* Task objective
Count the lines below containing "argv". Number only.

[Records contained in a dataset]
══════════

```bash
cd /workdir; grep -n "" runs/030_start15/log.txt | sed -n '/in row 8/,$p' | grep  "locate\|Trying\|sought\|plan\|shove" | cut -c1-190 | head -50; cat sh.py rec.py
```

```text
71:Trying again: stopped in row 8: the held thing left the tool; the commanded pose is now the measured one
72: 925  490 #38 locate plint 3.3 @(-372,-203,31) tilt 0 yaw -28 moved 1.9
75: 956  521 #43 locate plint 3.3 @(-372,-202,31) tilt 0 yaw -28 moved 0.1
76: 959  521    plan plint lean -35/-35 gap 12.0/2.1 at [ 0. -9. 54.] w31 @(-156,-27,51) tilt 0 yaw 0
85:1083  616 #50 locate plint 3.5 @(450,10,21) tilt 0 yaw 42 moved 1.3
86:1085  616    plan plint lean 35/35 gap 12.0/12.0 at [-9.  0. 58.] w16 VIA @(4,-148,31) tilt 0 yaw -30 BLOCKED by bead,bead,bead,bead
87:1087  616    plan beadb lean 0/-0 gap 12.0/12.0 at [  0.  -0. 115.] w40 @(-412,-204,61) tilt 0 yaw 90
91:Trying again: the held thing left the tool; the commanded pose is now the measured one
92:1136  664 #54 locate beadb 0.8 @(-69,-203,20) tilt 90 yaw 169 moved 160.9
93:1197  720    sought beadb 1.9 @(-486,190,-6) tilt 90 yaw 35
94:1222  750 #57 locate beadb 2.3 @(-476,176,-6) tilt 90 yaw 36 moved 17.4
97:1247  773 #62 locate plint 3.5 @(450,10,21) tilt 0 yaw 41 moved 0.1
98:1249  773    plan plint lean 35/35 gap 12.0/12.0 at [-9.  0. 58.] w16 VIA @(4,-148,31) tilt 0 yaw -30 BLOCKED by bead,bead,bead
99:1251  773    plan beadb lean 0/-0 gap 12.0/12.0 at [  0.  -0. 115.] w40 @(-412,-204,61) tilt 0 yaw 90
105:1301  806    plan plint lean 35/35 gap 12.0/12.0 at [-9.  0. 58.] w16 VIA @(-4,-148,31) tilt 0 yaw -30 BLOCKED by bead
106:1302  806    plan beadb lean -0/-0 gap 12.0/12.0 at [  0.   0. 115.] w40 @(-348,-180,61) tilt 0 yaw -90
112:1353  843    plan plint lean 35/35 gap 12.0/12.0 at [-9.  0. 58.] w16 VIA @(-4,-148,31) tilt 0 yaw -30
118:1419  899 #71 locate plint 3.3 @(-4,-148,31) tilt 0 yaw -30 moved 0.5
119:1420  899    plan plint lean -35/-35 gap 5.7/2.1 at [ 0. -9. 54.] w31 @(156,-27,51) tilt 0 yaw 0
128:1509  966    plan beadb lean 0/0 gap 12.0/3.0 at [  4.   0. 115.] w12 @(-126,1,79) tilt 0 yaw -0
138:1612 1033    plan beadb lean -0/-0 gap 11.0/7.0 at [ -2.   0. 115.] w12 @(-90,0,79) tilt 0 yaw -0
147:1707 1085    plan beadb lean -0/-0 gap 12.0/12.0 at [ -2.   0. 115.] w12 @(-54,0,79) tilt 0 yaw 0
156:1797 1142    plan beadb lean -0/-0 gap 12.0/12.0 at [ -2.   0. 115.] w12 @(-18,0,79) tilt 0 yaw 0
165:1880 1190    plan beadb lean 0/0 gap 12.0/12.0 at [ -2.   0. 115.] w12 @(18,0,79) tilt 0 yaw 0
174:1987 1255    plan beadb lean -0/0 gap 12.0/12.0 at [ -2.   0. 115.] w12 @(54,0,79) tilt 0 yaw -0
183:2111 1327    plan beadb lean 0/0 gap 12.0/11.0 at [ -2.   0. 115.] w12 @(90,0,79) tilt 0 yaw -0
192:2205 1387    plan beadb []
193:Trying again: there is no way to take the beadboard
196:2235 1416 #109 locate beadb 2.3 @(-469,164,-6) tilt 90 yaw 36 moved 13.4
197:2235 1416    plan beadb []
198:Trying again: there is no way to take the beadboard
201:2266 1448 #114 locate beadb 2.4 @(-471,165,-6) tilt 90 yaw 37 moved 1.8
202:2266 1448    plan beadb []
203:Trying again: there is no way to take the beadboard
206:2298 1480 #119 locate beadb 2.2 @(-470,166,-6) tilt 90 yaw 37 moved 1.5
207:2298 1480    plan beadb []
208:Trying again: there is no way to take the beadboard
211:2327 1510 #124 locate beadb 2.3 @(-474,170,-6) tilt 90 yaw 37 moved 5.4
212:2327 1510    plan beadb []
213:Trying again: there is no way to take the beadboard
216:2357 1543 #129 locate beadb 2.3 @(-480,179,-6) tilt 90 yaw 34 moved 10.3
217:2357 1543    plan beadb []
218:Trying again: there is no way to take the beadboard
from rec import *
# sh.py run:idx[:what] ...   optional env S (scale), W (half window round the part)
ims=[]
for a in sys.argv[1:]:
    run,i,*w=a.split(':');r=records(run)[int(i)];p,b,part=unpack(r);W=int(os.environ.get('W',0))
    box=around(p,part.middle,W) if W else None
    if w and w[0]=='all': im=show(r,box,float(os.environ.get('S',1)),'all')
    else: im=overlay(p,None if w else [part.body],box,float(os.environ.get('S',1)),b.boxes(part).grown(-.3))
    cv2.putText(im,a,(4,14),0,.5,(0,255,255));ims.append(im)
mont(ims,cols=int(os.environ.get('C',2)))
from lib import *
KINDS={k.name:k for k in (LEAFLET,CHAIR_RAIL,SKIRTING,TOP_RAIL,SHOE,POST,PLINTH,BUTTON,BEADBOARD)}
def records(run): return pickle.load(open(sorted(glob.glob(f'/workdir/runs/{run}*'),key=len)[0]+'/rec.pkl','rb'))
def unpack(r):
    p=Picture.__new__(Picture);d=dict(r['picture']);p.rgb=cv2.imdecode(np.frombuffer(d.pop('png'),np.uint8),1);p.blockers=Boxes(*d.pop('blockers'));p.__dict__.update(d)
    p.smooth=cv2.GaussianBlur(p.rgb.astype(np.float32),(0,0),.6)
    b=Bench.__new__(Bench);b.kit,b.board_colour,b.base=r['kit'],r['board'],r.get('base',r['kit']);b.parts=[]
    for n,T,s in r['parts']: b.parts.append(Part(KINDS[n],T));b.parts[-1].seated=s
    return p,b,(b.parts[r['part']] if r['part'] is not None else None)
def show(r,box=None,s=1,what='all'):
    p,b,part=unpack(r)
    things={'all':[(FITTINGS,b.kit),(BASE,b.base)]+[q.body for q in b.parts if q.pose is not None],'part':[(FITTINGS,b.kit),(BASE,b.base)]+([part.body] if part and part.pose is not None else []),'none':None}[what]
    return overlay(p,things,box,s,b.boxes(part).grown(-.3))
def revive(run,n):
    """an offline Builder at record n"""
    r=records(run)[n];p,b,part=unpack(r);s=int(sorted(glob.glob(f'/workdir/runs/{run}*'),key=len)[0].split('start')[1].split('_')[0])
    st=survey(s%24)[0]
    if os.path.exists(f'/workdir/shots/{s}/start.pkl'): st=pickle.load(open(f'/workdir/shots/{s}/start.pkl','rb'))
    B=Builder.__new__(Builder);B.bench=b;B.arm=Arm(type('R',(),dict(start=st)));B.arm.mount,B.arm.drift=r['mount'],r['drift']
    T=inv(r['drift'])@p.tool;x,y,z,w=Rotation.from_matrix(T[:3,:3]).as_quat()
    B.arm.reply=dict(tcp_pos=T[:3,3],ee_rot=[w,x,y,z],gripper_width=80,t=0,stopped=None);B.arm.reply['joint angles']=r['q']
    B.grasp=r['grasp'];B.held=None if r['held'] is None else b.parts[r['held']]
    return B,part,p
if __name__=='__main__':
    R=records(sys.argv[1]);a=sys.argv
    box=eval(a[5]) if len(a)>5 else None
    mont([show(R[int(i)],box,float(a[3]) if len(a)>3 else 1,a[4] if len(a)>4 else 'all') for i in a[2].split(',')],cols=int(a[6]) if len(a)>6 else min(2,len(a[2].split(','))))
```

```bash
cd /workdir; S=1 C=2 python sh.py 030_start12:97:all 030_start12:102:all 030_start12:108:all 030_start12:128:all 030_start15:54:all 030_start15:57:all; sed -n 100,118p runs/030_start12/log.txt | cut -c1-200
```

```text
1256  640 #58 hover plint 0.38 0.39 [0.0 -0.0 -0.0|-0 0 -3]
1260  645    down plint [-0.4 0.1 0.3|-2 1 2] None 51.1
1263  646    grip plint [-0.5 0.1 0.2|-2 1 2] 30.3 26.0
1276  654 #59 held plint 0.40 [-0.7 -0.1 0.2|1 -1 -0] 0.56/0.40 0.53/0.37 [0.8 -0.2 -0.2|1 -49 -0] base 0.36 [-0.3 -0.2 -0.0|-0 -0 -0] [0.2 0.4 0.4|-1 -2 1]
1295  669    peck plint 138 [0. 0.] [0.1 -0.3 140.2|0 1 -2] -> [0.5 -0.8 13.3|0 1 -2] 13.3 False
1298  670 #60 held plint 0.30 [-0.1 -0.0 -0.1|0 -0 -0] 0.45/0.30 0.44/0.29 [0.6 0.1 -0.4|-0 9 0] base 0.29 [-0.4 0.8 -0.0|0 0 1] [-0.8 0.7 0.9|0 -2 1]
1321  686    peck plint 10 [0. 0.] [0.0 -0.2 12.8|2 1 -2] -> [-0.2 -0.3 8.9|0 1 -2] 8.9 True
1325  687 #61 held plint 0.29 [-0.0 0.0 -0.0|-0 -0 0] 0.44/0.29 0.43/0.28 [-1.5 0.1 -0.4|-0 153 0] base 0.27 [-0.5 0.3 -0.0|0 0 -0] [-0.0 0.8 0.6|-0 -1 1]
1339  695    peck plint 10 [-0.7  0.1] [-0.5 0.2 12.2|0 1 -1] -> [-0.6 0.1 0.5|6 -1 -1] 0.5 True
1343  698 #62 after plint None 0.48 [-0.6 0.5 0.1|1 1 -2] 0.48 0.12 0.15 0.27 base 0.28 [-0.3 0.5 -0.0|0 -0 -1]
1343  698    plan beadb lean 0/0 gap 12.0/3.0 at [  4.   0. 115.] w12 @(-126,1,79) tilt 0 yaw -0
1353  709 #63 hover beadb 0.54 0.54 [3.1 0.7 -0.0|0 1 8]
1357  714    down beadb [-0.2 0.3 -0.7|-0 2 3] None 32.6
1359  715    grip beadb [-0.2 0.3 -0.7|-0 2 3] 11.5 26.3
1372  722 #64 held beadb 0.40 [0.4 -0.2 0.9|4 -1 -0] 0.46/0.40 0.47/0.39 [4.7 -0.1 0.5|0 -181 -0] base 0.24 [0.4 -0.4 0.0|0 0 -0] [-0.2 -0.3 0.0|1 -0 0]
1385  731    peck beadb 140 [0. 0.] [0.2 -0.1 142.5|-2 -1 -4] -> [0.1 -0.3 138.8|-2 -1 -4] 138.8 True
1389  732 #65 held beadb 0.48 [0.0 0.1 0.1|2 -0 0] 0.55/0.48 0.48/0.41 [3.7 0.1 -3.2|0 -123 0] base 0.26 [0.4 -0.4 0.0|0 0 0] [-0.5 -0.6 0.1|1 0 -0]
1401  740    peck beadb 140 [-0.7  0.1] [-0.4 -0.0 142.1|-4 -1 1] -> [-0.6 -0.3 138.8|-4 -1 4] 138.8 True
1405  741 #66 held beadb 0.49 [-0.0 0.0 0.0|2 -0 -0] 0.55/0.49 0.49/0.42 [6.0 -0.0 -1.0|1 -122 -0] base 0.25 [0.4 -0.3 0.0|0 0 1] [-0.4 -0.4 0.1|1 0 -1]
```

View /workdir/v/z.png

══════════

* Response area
2